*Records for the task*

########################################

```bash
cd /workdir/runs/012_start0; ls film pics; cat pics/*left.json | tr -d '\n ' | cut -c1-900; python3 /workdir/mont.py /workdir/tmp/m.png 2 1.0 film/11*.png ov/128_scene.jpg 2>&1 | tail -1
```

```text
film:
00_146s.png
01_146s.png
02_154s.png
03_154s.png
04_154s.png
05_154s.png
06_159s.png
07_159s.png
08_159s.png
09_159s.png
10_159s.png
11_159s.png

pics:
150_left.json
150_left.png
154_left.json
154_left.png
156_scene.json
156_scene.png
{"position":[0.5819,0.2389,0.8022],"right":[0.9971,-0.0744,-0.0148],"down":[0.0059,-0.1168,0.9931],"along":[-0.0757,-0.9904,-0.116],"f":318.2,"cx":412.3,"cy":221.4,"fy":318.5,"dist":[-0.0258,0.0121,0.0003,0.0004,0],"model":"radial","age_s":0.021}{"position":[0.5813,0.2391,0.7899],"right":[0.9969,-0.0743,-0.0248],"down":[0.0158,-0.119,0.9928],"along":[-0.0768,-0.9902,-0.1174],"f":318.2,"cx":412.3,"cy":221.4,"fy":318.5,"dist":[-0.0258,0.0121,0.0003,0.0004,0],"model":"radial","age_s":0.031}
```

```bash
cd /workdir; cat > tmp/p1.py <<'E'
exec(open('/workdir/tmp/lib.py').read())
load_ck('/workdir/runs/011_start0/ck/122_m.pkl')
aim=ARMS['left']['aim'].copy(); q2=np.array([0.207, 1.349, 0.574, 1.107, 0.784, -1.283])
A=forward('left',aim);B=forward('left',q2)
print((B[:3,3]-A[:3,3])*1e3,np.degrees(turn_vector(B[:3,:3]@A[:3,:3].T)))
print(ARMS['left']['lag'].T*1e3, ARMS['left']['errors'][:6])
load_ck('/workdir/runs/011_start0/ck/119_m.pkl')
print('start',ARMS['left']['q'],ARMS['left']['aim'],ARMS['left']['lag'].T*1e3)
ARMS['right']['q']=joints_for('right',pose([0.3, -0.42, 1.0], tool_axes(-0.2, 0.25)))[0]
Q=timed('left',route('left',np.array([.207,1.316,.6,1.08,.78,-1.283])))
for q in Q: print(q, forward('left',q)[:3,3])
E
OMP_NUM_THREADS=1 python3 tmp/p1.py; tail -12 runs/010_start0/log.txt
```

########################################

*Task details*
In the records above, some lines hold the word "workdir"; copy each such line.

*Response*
cd /workdir/runs/012_start0; ls film pics; cat pics/*left.json | tr -d '\n ' | cut -c1-900; python3 /workdir/mont.py /workdir/tmp/m.png 2 1.0 film/11*.png ov/128_scene.jpg 2>&1 | tail -1
cd /workdir; cat > tmp/p1.py <<'E'
exec(open('/workdir/tmp/lib.py').read())
load_ck('/workdir/runs/011_start0/ck/122_m.pkl')
load_ck('/workdir/runs/011_start0/ck/119_m.pkl')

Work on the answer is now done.